Released his own cookbook in France, "Noriyuki Hamada, Restaurant Yukawatan, Karuizawa Japon".
2016: Created "NIPPON CUISINE", a new style food, as Executive Chef at HOSHINOYA Tokyo


【 Restaurant Information 】
Restaurant:「 HOSHINOYA Tokyo Dining 」
Address:1-9-1 Otemachi, Chiyoda-ku, Tokyo 100-0004
Phone: +81-50-3786-1144
Website:https://hoshinoya.com/tokyo/
Opening Hours:
[dinner] 17:30-20:30(l.o.)
 
 
 
 
 In 2011, Mr. Noriyuki Hamada was the executive chef at Bleston Court Yukawatan of Hoshino Resort. He was looking for a steak knife that will not break the delicate shapes of served food and bring out the flavor for the world's highest level cooking completion in France, Bocuse d'Or 2013. At the same time, Ryusen Hamono was pushing "Made in Japan" quality products to the world. Our knives are the result of marging "Echizen Uchi-Hamono" (Echizen forged blades), traditional techniques from our region , and our own creative ideas. We have launched our knives to European market at that time. This was when Mr. Hamada approached us with his idea of steak knife.
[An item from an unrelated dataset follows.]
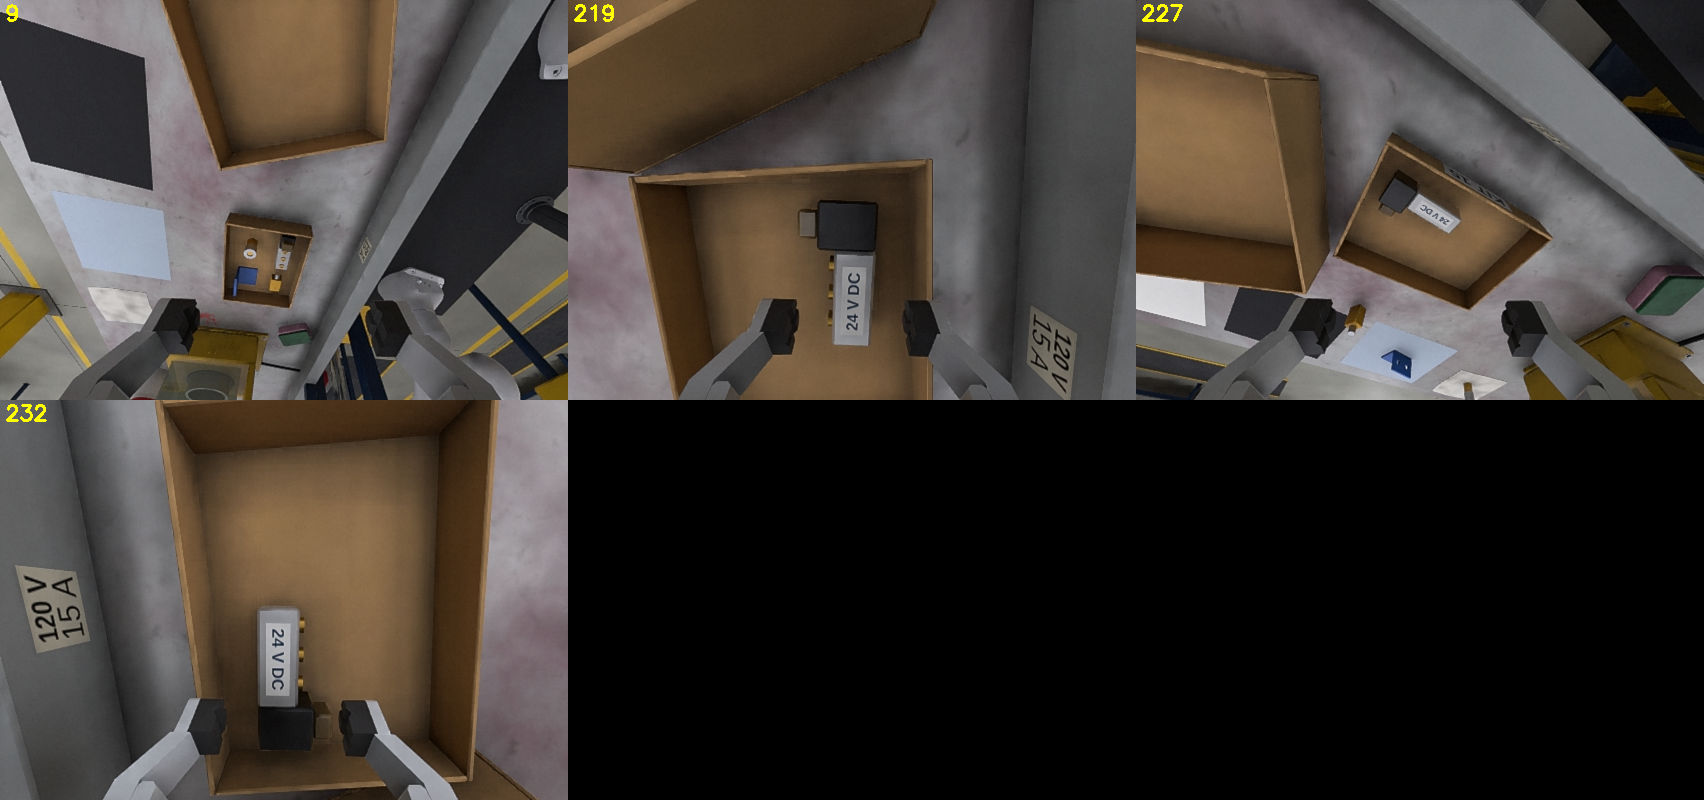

 Under the supervision of Mr. Hamada, we finally completed the steak knife "Asymmetry SK01". At the Bocuse d'Or 2013, the Japanese team, led by Mr. Hamada, won the remarkable bronze medal, the very first medal ever from Japanese contestants. The Japanese team and their food was remarkable but also the steak knife that was introduced and use at the table caught the attention. We were told that the sharpness of our knife impressed the judges so much that half of the judges from 24 countries brought the knife with them. This proves that people are showing interests in Japanese traditional craft works, the performance of our knife, and the design. We were grateful for this opportunity because it was a very valuable step forward to show our products to the world. The steak knife "Asymmetry SK01", created from the fateful meeting with Mr. Hamada, is still one of our best seller products. People are waiting in a queue for their orders.

 Mr. Hamada was using our knives and cutleries from back then and today as the executive chef at HOSHINOYA Tokyo, he still continues to use our products regularly.
(The photo on the left is the exclusive cutlery of HOSHINOYA Tokyo. It is designed form a set of Ryusen Hamono's steak knife and fork with the Honsusudake (very rare naturally turned colored bamboo) handle by Hinoki Kogei.